According to a Reuters report published 29.10.2009, the multi-year ice covering the Arctic Ocean has effectively vanished.
The disappearance of Arctic multi-year ice is a disaster for polar ecosystems
This is important news for several reasons:
*It is some of the best (or worst?) evidence yet of the rapidity and severity of Arctic warming (and by extension the globe).
*It is many years ahead of what modelers were predicting just a few short years ago.
*It potentially is the start of accelerated Arctic warming (runaway warming) due the loss of the albedo effect and activation of positive feedback loops (like permafrost thawing).
*It opens the Arctic up to shipping, exploration, drilling and other forms of environmentally-questionable activity.
The report describes how Canadian scientist David Barber (Research Chair in Arctic System Science at the University of Manitoba) went searching for multi-year pack ice and found very little. “We are almost out of multiyear sea ice in the northern hemisphere,” he said in a recent presentation to the Canadian Parliament.
Reuters says that Barber spoke shortly after returning from an expedition that sought (and largely failed to find) a huge multiyear ice pack that should have been in the Beaufort Sea off the Canadian coastal town of Tuktoyaktuk.
This type of ice can be tens of metres thick and to date has been the barrier closing the fabled Northwest Passage:
Vast sheets of impenetrable multiyear ice, which can reach up to 80 meters (260 feet) thick, have for centuries blocked the path of ships seeking a quick short cut through the fabled Northwest Passage from the Atlantic to the Pacific. They also ruled out the idea of sailing across the top of the world.
Barber also said that the Arctic is now, from a practical perspective, almost seasonally ice-free. The scale and rapidity of the changes astounded Barber. “I’ve never seen anything like this in my 30 years of working in the high Arctic … it was very dramatic,” he said.
An increasing number of experts feel the North Pole will be ice free in summer by 2030 at the latest, for the first time in a million years.
The Arctic is an early indicator of what we can expect at the global scale as we move through the next few decades … So we should be paying attention to this very carefully, according to Barber
The Arctic sea ice pack thawed to its third-lowest summer level on record – up slightly compared to the last two years but continuing an overall decline due to climate change.

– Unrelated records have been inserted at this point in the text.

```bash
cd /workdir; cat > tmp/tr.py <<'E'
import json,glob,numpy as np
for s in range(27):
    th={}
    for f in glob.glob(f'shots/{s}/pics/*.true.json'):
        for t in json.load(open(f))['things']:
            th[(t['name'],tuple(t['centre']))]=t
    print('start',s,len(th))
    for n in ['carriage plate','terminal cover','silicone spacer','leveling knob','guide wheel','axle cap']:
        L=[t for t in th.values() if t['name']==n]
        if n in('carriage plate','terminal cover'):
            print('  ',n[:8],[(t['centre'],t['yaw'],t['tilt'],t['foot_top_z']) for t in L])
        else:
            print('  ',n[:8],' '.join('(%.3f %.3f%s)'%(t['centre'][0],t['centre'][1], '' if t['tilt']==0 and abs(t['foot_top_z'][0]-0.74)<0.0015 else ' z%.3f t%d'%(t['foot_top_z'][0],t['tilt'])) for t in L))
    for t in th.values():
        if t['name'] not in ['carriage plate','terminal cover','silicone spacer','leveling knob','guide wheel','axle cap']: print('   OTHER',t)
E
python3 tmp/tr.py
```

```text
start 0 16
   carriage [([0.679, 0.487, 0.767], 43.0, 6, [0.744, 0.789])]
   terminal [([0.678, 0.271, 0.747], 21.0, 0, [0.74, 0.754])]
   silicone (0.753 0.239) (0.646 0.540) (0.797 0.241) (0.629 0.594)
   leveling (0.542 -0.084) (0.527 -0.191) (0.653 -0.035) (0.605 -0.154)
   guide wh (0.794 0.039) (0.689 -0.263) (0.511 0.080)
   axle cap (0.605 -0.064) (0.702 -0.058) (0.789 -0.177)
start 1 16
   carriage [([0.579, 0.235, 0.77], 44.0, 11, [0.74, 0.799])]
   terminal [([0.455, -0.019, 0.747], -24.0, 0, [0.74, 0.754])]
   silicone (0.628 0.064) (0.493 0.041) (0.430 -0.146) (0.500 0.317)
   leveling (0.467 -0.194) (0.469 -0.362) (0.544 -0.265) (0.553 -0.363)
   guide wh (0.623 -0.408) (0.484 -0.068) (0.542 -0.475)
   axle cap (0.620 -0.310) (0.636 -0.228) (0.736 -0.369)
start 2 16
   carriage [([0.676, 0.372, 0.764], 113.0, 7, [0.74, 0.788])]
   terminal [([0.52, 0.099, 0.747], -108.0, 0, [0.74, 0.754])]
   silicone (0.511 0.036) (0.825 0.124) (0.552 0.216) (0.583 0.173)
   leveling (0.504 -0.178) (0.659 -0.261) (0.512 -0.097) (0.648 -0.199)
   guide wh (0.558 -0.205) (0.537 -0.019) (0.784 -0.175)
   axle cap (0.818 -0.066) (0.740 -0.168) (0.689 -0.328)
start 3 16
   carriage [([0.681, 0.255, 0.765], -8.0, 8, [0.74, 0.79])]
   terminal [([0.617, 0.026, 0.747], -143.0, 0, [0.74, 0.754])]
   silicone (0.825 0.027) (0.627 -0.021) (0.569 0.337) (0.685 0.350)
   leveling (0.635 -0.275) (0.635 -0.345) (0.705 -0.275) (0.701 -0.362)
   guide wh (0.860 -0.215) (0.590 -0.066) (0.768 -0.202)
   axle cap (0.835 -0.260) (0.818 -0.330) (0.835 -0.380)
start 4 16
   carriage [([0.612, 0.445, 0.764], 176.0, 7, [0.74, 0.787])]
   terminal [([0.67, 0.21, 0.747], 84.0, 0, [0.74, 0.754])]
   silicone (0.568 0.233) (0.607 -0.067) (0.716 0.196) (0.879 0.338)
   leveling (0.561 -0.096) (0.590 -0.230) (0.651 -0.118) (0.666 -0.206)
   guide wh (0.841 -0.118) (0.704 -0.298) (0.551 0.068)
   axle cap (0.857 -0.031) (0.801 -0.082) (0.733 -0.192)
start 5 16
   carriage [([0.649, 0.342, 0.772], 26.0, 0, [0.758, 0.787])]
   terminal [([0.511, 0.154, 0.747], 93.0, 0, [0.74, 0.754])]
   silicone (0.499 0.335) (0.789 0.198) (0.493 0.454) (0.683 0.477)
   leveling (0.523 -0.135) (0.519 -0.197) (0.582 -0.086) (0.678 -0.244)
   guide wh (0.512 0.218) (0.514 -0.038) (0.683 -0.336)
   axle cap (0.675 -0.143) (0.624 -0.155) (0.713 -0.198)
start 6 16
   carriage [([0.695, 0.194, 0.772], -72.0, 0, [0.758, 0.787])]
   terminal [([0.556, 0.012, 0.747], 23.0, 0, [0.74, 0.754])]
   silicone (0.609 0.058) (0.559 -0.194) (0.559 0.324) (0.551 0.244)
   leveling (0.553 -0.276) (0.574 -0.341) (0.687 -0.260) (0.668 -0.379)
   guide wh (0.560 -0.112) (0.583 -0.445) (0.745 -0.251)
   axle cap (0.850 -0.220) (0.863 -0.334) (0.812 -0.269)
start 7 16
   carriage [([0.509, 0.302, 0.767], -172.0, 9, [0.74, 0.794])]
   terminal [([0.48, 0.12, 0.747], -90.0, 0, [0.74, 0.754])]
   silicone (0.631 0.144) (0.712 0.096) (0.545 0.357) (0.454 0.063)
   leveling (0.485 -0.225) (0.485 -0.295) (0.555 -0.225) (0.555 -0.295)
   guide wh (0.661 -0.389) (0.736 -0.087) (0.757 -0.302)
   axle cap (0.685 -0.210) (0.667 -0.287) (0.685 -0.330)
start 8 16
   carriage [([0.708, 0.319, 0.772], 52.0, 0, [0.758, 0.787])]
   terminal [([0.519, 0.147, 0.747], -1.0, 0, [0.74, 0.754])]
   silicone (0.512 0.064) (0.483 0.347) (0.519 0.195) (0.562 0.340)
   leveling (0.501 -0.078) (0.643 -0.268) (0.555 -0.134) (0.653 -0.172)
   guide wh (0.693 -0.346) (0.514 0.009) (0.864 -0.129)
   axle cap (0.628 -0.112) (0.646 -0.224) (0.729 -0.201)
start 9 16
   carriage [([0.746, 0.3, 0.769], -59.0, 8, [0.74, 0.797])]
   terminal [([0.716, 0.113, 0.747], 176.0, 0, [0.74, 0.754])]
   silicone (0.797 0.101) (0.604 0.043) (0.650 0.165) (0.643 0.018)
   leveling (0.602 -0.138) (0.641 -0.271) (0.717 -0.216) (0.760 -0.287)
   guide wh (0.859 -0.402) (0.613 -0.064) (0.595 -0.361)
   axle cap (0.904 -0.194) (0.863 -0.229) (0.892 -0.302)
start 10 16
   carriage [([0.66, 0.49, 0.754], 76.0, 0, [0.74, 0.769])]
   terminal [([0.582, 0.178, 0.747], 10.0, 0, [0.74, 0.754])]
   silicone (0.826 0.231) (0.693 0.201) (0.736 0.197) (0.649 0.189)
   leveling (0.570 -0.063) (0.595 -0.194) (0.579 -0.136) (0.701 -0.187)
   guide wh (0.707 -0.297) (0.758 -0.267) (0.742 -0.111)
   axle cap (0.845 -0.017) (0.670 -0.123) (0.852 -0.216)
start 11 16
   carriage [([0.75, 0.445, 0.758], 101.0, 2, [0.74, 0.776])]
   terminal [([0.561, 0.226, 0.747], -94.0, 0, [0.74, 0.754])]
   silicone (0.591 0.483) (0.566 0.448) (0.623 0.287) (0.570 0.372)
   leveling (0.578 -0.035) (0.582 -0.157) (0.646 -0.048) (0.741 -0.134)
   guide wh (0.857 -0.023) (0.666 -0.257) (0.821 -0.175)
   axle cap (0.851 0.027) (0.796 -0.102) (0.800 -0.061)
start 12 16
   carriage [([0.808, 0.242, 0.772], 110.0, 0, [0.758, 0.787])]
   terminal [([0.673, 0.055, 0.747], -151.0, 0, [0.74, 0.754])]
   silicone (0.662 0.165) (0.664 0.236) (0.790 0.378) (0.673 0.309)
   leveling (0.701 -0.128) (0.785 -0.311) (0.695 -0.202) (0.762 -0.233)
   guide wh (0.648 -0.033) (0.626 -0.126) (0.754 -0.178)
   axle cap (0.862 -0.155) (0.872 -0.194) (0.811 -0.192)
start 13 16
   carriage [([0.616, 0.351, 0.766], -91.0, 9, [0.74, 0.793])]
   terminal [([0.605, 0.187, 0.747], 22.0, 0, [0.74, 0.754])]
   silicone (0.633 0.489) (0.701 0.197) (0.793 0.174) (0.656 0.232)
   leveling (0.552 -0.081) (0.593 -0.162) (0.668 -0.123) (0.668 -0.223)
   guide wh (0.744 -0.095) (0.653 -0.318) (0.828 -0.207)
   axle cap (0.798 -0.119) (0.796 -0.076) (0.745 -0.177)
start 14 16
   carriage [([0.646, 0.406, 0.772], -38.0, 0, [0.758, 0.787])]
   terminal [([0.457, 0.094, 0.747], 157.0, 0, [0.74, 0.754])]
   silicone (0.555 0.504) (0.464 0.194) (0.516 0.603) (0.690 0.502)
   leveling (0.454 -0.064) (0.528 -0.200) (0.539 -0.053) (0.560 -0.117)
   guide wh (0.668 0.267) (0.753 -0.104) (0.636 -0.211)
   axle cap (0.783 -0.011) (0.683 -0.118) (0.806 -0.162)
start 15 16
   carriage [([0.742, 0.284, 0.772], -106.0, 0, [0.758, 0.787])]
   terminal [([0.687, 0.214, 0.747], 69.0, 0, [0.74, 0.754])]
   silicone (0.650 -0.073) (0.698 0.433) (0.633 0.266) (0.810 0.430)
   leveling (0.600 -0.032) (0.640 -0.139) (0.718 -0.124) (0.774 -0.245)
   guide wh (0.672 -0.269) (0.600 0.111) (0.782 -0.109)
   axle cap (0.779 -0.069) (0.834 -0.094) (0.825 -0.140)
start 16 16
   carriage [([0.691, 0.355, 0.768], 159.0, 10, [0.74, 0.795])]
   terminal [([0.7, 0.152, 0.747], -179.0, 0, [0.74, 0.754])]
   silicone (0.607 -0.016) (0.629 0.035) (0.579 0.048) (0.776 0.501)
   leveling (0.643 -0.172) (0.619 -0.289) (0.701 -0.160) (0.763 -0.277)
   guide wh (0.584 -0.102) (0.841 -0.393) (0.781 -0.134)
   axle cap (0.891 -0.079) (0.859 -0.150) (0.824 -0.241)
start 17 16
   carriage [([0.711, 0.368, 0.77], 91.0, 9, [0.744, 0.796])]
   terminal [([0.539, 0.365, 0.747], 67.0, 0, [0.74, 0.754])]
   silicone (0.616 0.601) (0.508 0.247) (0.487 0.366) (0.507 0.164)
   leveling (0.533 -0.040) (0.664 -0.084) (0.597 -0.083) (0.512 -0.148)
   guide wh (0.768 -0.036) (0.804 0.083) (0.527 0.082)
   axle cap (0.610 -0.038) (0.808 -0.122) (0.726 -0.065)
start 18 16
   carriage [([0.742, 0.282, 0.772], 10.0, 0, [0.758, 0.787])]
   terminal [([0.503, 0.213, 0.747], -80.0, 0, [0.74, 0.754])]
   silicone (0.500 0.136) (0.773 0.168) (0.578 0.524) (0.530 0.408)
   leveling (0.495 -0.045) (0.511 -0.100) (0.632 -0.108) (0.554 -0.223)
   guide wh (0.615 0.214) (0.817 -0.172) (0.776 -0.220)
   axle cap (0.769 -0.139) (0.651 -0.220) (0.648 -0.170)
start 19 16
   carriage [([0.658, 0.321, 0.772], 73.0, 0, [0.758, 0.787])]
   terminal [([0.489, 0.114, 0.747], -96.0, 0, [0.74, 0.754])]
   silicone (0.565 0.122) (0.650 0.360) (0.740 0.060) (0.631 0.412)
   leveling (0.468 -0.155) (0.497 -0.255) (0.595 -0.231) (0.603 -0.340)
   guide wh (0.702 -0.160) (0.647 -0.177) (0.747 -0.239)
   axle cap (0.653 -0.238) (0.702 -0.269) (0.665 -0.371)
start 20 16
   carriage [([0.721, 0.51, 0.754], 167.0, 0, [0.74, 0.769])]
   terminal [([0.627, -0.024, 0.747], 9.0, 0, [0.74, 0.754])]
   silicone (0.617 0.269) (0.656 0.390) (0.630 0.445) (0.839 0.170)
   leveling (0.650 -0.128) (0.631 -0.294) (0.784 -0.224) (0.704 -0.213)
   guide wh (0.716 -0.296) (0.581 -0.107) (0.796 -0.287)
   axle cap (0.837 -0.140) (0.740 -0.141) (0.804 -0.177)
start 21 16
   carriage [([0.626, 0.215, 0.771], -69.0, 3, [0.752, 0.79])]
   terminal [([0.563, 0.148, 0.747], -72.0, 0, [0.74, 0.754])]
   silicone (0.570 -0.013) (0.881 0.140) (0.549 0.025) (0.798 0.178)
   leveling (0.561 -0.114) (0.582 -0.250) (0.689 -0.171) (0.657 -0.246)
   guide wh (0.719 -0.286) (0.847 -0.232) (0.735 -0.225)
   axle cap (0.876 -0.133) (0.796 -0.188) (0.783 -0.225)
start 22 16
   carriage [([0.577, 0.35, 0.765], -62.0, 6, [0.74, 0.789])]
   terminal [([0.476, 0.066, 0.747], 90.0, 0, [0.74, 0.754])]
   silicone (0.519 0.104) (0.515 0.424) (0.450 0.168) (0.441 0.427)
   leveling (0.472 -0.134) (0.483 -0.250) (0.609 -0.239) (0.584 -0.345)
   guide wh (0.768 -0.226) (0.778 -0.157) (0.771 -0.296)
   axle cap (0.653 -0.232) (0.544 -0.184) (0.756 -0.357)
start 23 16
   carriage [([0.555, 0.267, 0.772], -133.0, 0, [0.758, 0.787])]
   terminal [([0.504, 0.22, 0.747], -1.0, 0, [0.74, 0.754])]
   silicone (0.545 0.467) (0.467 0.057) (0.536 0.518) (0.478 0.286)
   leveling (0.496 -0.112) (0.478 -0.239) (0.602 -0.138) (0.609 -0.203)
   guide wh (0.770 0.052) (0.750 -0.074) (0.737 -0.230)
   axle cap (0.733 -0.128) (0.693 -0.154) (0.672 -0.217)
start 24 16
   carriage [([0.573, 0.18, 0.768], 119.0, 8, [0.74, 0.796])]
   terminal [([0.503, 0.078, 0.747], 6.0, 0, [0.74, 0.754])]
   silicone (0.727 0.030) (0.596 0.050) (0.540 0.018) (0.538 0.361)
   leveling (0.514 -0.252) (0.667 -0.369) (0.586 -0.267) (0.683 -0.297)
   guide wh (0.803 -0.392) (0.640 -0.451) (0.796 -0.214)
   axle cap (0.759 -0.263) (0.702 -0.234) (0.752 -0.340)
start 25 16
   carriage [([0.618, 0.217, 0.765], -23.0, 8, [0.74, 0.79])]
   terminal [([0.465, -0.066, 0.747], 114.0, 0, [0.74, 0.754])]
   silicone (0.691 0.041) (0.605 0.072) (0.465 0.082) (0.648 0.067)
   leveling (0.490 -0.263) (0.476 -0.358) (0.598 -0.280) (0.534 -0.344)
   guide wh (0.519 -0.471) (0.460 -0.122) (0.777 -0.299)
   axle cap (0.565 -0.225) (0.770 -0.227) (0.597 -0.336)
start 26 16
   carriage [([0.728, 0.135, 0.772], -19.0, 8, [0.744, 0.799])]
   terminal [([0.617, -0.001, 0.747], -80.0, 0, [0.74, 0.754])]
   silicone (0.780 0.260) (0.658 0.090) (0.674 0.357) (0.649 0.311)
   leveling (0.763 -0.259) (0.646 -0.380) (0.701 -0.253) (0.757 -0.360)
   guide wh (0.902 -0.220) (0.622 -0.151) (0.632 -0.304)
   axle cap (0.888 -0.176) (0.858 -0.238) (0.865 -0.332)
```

Minimum extent was reached on 12 September (2009) when it covered just 5.1 million square kilometres. This falls 20 percent below the 30-year average minimum ice cover for the Arctic summer (since satellites began measuring in 1979), and 24 percent less than the 1979-2000 average.
This year’s minimum represents a loss of about two-thirds of the winter maximum (measured at the height of winter in March). In contrast, sea ice shrank by just over half each summer during the 1980s and 1990s.
Shrinking sea ice extent endangers polar bears and the entire Arctic ecosystem
The lowest summer minimum ever recorded was reached in September 2007, with the second lowest level reached last year. This year’s minimum comes in third lowest.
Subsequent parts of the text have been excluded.